THE CHINESE AND THE JESUITS

CHINESE PAINTING 01From The Mustard Seed Manual of Painting.  1679.

 

Eastern artists, such as the ancient Chinese, did not accept the linear perspective.  The Jesuit missionaries found that when the Chinese were shown images with the typical Western representations, they deemed them absolutely devoid of any artistry.  And of course, when the Jesuits were shown the accepted Chinese images with a basic parallel projection method, as shown in the above image, they deemed these works as sterile and without any life.  It is also of interest to this study that the Chinese artists used watercolors for a ephemeral effect.

The Chinese also did not use any shade or shadows in their images.  They could not understand the Western use of shadows, or why anyone would even think about using them in their drawings.  In fact, when they saw shadows on Western drawings and paintings, they interpreted them as crude dark blotches.

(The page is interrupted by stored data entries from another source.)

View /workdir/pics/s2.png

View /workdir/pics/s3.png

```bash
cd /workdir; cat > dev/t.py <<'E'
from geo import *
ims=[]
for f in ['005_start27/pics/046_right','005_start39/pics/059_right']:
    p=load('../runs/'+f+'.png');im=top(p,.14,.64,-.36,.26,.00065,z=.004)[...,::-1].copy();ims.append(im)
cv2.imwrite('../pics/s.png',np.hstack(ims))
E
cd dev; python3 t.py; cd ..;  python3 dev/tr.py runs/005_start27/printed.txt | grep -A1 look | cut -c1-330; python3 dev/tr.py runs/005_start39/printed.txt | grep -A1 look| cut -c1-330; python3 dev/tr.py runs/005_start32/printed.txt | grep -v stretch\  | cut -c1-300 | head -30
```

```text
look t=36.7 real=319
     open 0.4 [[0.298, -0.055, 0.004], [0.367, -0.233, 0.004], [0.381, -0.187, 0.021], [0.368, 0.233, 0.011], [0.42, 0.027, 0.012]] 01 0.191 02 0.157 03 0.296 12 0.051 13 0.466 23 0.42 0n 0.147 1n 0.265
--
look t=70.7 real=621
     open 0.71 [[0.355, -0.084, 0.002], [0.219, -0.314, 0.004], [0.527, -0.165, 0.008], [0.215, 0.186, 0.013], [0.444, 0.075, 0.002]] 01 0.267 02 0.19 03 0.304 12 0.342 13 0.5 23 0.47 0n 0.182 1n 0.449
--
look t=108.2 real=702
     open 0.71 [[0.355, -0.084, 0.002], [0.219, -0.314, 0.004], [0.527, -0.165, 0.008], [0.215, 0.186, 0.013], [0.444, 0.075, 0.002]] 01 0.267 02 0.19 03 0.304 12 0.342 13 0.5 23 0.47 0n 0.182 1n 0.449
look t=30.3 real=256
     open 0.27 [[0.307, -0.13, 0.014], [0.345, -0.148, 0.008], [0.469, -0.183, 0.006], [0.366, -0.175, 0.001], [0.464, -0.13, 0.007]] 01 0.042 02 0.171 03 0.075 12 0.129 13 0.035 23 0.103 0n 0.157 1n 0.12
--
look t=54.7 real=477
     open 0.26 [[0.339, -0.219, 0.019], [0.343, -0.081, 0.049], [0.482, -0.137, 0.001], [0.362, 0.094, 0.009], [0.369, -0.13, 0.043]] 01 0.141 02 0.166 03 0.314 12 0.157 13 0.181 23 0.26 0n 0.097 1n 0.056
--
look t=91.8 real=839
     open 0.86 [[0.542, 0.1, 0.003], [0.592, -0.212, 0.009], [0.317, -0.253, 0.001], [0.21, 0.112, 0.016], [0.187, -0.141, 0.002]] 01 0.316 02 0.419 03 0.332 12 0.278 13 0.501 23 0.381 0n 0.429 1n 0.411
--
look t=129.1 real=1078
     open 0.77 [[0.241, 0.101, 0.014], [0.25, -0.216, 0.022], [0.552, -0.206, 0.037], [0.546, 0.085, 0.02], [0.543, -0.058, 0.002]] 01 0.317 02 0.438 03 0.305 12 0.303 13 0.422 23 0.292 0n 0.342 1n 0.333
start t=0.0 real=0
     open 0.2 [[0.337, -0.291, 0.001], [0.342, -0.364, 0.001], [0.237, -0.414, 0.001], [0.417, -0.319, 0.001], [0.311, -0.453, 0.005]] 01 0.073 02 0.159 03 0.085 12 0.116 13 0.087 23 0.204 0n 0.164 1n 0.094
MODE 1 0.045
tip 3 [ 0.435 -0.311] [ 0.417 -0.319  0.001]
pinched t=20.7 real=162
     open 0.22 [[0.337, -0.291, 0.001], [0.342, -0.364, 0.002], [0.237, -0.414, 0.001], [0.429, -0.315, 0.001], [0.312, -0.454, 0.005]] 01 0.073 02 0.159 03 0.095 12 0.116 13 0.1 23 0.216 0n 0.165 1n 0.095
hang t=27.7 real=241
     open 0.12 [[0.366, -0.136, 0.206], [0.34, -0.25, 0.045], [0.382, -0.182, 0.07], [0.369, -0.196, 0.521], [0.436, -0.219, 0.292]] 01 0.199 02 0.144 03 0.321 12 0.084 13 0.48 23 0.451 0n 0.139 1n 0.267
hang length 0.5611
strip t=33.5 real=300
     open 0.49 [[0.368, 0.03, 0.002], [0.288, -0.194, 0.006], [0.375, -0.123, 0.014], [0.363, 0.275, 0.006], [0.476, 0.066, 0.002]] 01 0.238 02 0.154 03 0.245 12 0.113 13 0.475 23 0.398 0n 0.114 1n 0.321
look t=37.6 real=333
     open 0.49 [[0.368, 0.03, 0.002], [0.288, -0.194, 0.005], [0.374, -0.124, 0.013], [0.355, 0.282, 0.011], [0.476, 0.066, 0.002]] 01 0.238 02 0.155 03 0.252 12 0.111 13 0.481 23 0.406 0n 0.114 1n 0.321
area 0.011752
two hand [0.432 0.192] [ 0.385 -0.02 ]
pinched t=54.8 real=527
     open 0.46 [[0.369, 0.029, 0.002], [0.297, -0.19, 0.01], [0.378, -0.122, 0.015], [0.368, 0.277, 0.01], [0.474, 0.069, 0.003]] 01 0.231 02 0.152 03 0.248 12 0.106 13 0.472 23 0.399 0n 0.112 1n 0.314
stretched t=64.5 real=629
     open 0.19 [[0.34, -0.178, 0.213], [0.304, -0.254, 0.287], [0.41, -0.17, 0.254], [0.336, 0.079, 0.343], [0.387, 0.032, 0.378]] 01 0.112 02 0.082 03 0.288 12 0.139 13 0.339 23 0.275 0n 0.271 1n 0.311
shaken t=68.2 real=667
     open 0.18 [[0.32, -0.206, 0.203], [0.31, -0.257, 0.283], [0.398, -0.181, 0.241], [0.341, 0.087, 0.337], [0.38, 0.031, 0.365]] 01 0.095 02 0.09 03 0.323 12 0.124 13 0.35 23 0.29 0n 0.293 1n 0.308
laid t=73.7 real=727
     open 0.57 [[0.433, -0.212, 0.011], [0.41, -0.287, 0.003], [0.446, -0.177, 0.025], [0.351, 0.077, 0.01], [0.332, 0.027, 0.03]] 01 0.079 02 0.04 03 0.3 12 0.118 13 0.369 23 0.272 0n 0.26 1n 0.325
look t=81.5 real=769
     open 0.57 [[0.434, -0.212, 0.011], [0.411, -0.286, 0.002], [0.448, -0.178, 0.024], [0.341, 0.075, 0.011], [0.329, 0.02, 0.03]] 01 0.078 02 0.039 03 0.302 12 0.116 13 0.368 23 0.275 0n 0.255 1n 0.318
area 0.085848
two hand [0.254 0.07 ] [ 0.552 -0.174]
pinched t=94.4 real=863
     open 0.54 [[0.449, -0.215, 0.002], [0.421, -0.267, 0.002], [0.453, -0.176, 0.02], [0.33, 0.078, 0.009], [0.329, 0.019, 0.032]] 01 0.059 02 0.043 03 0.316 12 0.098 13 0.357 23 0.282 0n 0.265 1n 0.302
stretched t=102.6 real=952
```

So the Jesuits lumped Western representational methods into their teachings of other Western inventions, including water pumps, astronomy, etc.  The strategy was to use all of these Western cultural artifacts to try to bring the Chinese around to their Christian way of thinking.  And as we might suspect, this basic strategic plan did not go over all that well.  Thus, one metric of the Jesuits evangelical success was whether they could get the Chinese to adopt the linear perspective.  And this was basically futile;  while the Chinese saw the general beauty of the Western images, they did not see any improvement from what they had been doing for hundreds of years.  In fact, even the Chinese that converted to Christianity continued to use their traditional cultural drawing methods.

Something as simple as a graphic technique becomes embedded deeply into a culture.  The way we think impacts how we see. And how we draw impacts how we see.  These linkages form a deep cultural bond which typically is not broken, especially as we have seen when the Jesuits tried to force this on the Chinese people.

The Taoist mindset won out in the end.  For this states that nature and humanity are not separate.  thus it is silly to make a drawing with one viewpoint.  Sou Che wrote in the early 800s, “He who judges painting according to the concept of resemblance shows the understanding of a child.”

The traditional Chinese painting styles that were so entrenched in their culture was codified in the publication Mustard Seed Garden Manual of Painting by the Wang brothers in 1679.  This famous book gave incredibly specific rules for painters to follow.  What is of specific interest to us is the manner in which painters were exhorted to show how things work.  So if a road was to be depicted, it had to have a beginning and end.  If a spring was to be painted, it needed to have a source.  These sorts of instructions serve to establish a more holistic universe surrounding the painting.  And as should be clear by now, the more holistic the better.

The Jesuits ended their Chinese mission in 1773.  Their success at Christian conversions was on par with their success at Linear Perspective conversions.